Yaklaşık 10 yıl çalıştıktan sonra, 1955'te Pasternak, Rus dilinde yazılmış en iyi romanlardan biri olan Doktor Jivago'yu tamamladı. Biçimsel olarak, Devrim'den sonra Rusya'da gerçekleşen İç Savaş hakkında bir kitap, ancak özünde, insanlar, aşk ve ölüm, yaşamın anlamı ve evrenin kendisi hakkında bir roman. Ve Sovyet döneminde kesinlikle uygunsuz, çünkü roman Bolşevikleri iyi bir ışık altında göstermiyor ve bunun yerine ne kadar barbarca davrandıklarını ve birçok hayatı nasıl mahvettiklerini gösteriyor. 

Şaşırtıcı olmayan bir şekilde, Doktor Jivago'nun yayınlanması yasaklandı ve Nikita Kruşçev de dahil olmak üzere medya ve yetkililerden bir olumsuzluk dalgası yükseldi. Ve daha sonra olanlar, Pasternak'ı bir Sovyet yazarı olarak kelimenin tam anlamıyla "öldürdü". 

Pasternak kitabı Batı'ya taşımayı başardı ve 1957'de 'Doktor Jivago' İtalya'da yayınlandı. Daha sonra CIA, ajansın kitabı gün yüzüne çıkarmakta yer aldığı  belgeleri ifşa etti.

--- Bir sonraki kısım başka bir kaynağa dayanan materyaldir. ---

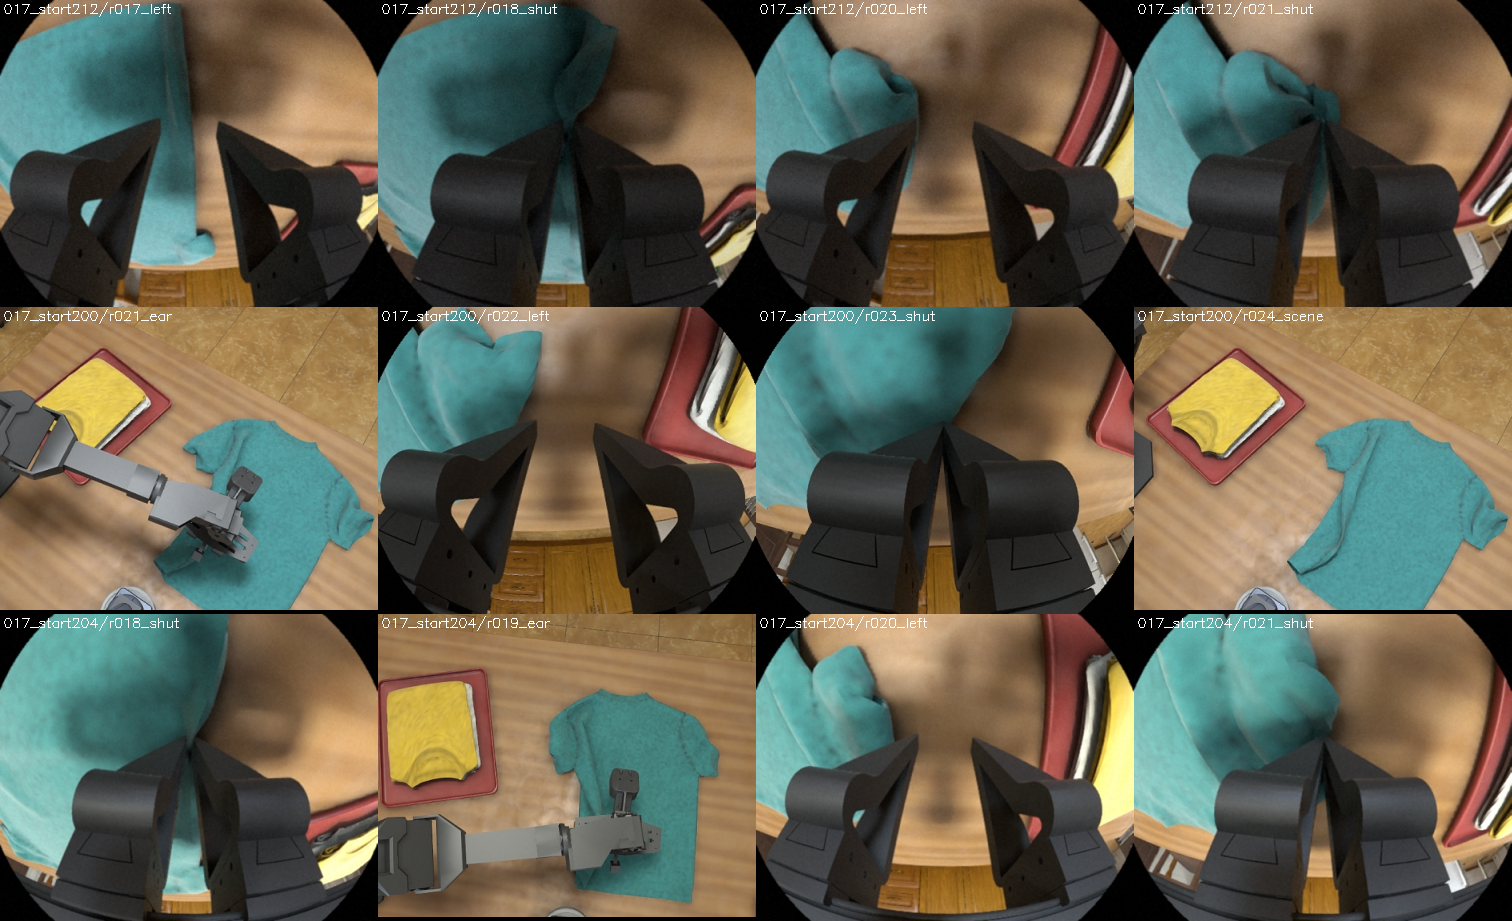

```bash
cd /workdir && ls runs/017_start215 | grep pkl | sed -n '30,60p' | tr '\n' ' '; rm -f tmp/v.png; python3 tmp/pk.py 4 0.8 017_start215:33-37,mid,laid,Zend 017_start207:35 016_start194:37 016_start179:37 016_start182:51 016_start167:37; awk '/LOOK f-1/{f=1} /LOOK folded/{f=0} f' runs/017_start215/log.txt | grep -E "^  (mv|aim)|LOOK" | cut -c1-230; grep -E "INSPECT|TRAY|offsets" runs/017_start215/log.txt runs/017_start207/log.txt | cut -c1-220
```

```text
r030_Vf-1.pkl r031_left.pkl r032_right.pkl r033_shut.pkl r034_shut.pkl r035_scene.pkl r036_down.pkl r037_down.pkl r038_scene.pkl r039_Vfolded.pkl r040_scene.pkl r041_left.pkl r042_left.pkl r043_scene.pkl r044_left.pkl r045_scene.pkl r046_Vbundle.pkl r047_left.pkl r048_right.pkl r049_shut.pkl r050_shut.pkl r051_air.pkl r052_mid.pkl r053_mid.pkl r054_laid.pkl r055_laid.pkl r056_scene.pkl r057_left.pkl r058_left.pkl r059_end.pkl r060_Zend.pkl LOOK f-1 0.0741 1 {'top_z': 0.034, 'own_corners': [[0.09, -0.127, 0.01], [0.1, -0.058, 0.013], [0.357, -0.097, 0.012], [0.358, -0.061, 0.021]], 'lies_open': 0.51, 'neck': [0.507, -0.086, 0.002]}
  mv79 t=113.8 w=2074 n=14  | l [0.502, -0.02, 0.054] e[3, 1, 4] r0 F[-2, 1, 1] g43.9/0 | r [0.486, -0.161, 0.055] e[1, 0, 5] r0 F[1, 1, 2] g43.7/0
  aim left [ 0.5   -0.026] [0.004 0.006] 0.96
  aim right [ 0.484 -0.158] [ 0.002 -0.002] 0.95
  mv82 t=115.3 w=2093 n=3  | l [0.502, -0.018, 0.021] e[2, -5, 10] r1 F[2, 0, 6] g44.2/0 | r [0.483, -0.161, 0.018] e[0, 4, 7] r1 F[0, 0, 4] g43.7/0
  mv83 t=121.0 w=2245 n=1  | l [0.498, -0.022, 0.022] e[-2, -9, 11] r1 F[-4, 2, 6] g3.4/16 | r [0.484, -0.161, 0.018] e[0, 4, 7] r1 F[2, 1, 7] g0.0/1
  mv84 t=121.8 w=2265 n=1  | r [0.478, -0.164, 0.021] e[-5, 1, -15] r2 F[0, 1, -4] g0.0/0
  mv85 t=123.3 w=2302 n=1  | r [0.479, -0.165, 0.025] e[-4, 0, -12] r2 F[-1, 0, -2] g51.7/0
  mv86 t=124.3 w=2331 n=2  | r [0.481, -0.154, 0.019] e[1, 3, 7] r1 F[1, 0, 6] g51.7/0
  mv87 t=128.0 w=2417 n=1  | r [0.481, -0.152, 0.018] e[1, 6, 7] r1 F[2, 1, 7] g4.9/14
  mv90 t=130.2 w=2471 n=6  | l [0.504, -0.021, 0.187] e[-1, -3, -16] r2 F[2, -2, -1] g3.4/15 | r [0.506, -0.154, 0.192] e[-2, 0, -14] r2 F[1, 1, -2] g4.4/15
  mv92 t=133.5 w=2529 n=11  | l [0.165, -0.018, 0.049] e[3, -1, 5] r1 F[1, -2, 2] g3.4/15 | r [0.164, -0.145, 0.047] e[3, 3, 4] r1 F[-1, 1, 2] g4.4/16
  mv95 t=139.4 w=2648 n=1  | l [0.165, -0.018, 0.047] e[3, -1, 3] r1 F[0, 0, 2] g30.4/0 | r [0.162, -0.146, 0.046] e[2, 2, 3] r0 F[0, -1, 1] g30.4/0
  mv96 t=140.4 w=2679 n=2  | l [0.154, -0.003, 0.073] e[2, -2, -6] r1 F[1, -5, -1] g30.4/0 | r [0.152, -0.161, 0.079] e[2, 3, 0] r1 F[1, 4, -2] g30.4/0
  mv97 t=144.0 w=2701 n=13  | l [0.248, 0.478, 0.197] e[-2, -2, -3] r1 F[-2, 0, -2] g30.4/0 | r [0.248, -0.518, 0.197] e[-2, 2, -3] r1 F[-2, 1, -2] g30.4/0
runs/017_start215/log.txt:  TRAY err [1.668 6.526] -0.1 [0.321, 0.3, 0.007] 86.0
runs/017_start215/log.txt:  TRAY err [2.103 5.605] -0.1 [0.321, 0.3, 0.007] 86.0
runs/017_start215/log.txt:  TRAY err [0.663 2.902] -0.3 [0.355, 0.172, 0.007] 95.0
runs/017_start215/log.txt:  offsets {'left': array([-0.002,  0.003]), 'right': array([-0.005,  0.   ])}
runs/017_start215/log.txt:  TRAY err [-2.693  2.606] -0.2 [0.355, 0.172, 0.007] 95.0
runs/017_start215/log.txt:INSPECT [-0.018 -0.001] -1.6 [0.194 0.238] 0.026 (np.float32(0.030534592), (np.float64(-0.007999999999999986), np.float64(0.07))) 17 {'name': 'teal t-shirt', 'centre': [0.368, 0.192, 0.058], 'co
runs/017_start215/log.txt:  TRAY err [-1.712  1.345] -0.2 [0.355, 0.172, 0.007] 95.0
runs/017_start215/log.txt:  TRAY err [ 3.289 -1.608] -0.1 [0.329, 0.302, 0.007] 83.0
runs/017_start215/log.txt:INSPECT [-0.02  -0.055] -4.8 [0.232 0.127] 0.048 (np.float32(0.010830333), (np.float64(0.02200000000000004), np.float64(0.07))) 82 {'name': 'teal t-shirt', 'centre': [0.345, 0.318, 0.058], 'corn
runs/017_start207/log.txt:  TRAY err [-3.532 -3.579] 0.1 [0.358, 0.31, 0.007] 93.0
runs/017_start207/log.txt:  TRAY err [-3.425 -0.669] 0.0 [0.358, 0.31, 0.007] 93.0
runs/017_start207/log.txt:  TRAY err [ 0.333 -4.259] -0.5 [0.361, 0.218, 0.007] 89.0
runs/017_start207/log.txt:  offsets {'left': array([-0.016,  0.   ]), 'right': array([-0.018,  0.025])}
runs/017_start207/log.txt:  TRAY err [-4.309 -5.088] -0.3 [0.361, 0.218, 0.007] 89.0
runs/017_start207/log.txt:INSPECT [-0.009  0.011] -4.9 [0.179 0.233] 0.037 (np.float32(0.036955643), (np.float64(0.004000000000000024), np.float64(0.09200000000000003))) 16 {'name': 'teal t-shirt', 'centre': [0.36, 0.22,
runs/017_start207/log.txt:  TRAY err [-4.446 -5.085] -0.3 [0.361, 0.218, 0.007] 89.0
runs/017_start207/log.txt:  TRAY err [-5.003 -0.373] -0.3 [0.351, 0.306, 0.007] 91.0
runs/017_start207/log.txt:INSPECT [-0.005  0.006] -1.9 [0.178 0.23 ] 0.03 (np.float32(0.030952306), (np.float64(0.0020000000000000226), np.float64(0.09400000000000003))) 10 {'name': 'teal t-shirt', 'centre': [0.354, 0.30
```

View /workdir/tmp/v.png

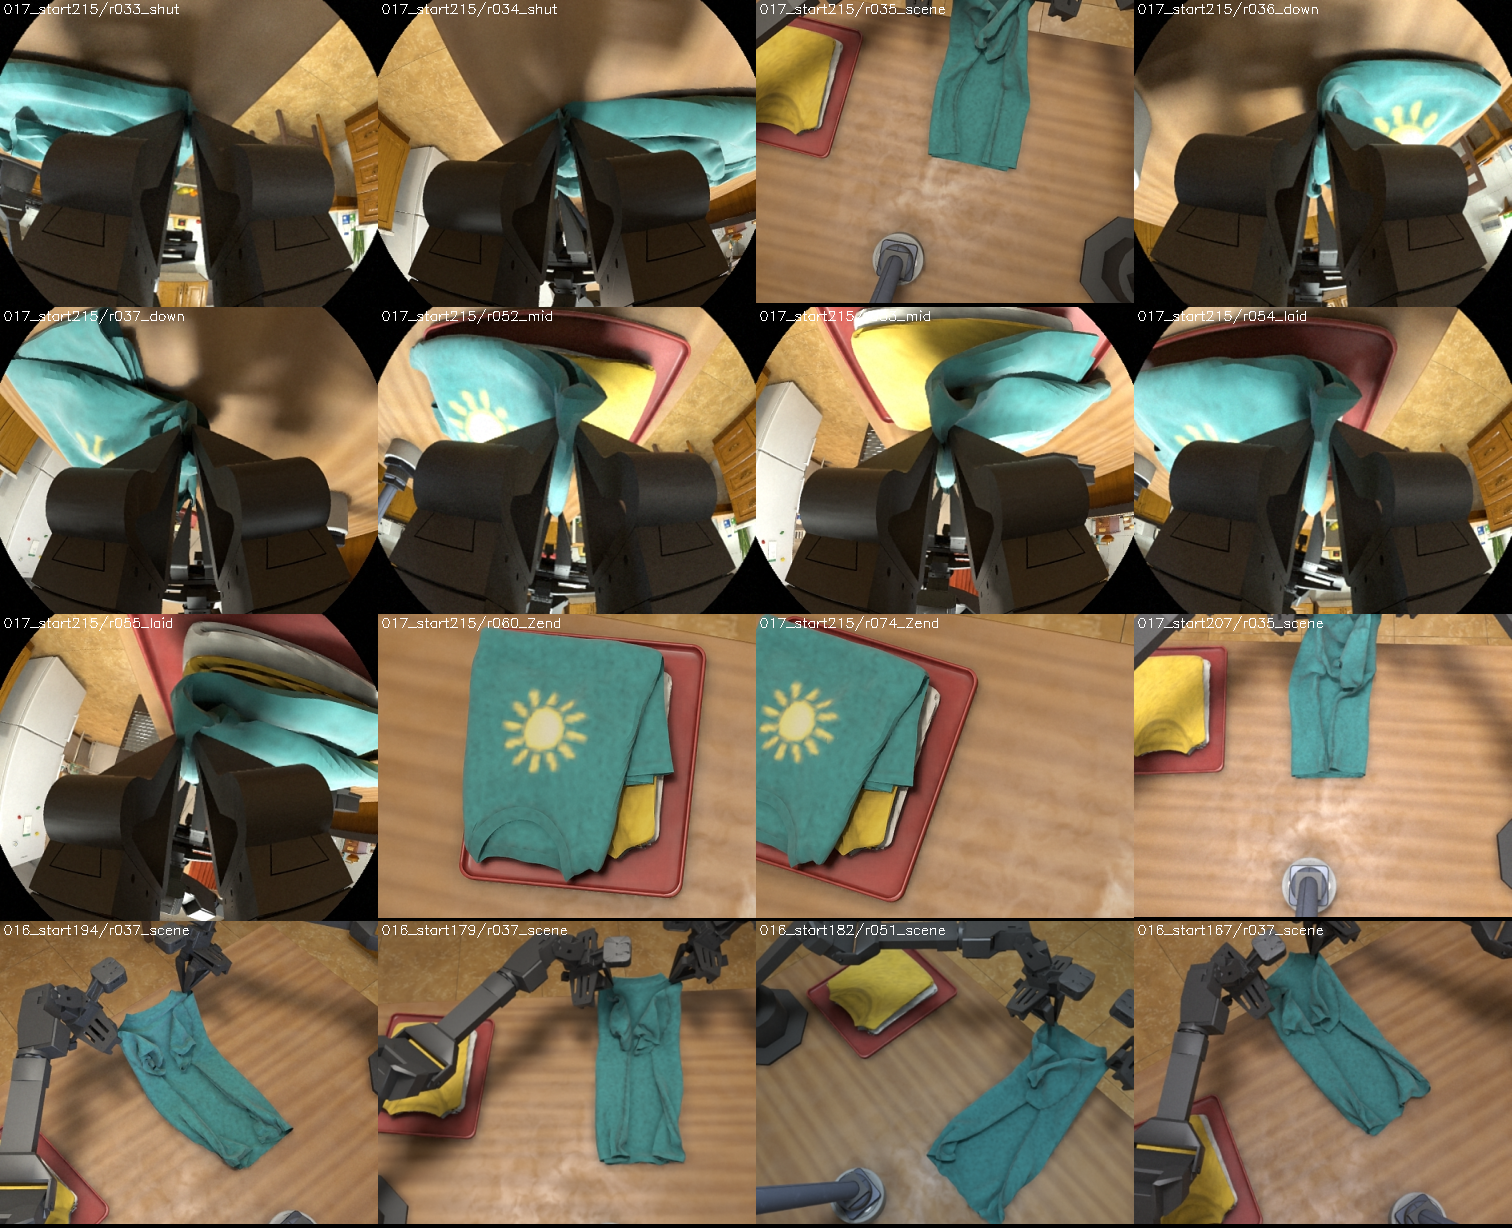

Bu, onların Sovyet devletine karşı bir diğer propaganda "silahı"ydı.

1958'de Pasternak, edebiyat dalında Nobel Ödülü'nü kazandığı duyuruldu. Sovyet yetkilileri, akademinin kararından dolayı tamamen çılgına döndüler ve bunu Sovyetler Birliği'ne karşı politik bir adım olarak algıladılar. 

Pasternak'a karşı kampanya SSCB'de başladı. Hain ilan edildi ve Yazarlar Birliği'nden ihraç edildi, bu da o zamanlar eserinin artık hiç yayınlanamayacağı anlamına geliyordu. Resmi Sovyet yazarları tam bir zorbalık kampanyası düzenledi. Tüm resmi medya, romanın devrime ve Sovyet iktidarına iftira olduğunu yazdı. Hatta proleterlerin kendilerine gönderdiği ve romanı kınadığı iddia edilen mektuplardan bile alıntı yaptılar. 

Ama mesele şu ki, hiçbiri romanı okuma şansına sahip değildi. Çünkü Sovyetler Birliği'nde yayınlanmamıştı. Bu yüzden, bu mesajların çoğu "Pasternak'ı okumadım ama onu kınıyorum" veya "Bu romanı okumadım ama kötü" sözleriyle başlıyordu.

Parti komiteleri, fabrikalar ve enstitüler, Pasternak'ı topluca kınadıkları toplantılar düzenlediler. Hatta bazıları Pasternak'ın Sovyet vatandaşlığından çıkarılmasını bile önerdi. Sonunda, Nobel Ödülü'nü alenen reddetmek zorunda kaldı. 

Zorbalık kampanyası yazarın sağlığını bozdu ve 1960 yılında kanserden öldü. Roman ilk kez 1988 yılında SSCB'de resmi olarak yayımlandı.